Outro desafio relevante prende-se com o ESG (Environmental, Social and Corporate Governance) e a necessidade de desenvolver negócios sustentáveis, com forte enfoque ambiental e social. Há uma preocupação crescente, transversal à economia, em assegurar uma oferta de produtos e serviços compatível com uma economia verde, sustentável.
Os riscos cibernéticos são um outro tema. As seguradoras, devido à quantidade de dados que retêm no decurso da sua atividade e à natureza sensível destes, são potenciais alvos de ciberataques. Este risco, juntamente com a evolução do quadro regulatório na proteção de dados, continuará a obrigar as entidades a investir na prevenção do mesmo.
A evolução digital tem sido um tema cada vez mais presente nos planos estratégicos das companhias de seguros. Esta permite a conceção de produtos inovadores através da análise de informação não estruturada, tarifar case-by-case em minutos através de algoritmos de modelização sofisticados ou agilizar a participação e regularização dos processos de sinistro através da disponibilização ao cliente de ferramentas mais diretas de comunicação dos processos (apps).
Ao nível dos sistemas de previdência, existe ainda um mercado pouco explorado. A esperança média de vida do nosso país tem aumentado ao longo dos últimos anos. Analisando-se as taxas de poupança, verifica-se um nível historicamente baixo, quando comparado com outros países da União Europeia. Esta situação potencia uma oportunidade para as seguradoras do ramo vida, através do complemento, por estas, das pensões de reforma suportadas pelo sistema de segurança social. Esta capacidade de complemento só será possível através de uma maior captação de poupança, que, na ausência de incentivos sociais para tal, passará por uma estratégia bem delineada e eficaz por parte das seguradoras, capaz de suprimir os baixos níveis de literacia financeira e de chamar a atenção da população para a necessidade fundamental de poupar.

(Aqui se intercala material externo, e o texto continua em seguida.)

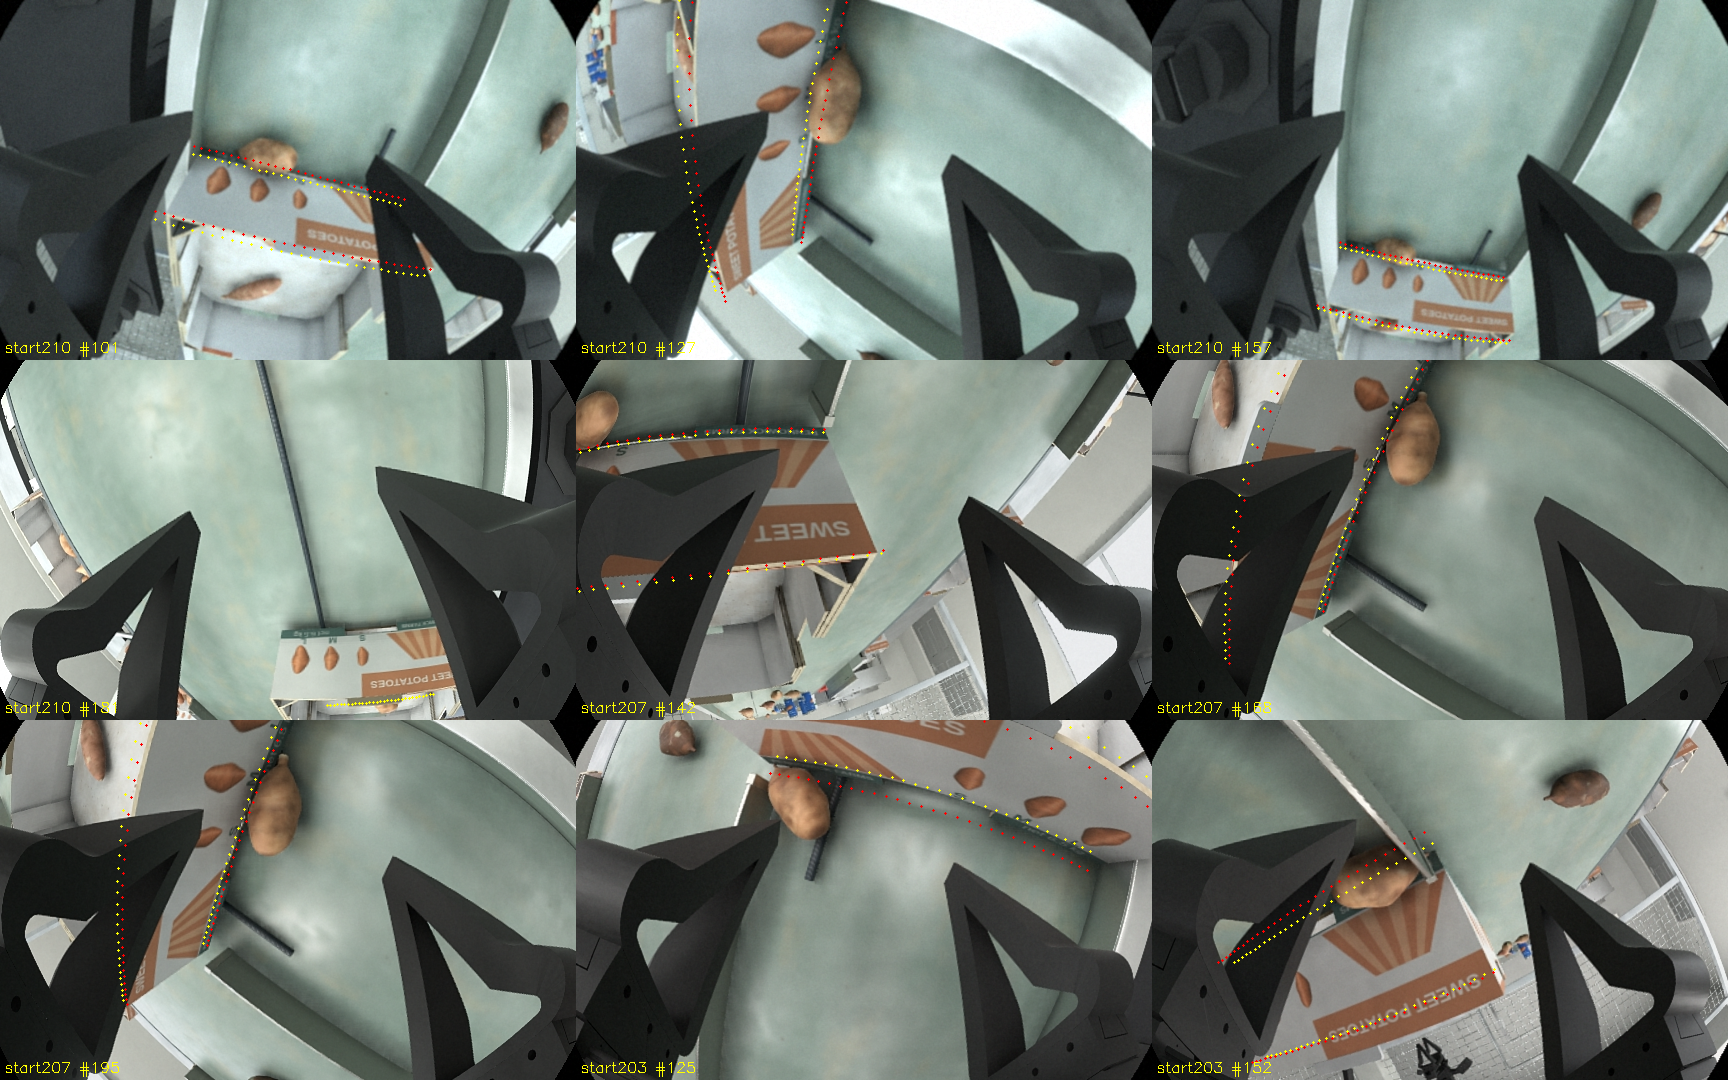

Não obstante, o ramo vida tem-se debatido ao longo dos últimos anos com uma estrutura temporal de taxas de juro extremamente baixa. Embora a política monetária expansionista por parte do Banco Central Europeu, em resposta à covid-19, tenha trazido alguma incerteza quanto ao comportamento no curto e médio prazo das taxas de referência, a manutenção de taxas de juro historicamente baixas, a ocorrer, continuará a dificultar a construção de uma oferta atrativa ao nível dos produtos financeiros. A forte concorrência existente no setor ao nível do pricing e as exigências em matéria de solvência, combinados com uma estrutura de taxas de juro baixa, têm implicado um nível de retorno para os acionistas (return on equity) reduzido. Tal facto poderá potenciar a existência de mais concentrações de mercado, através de fusões e aquisições.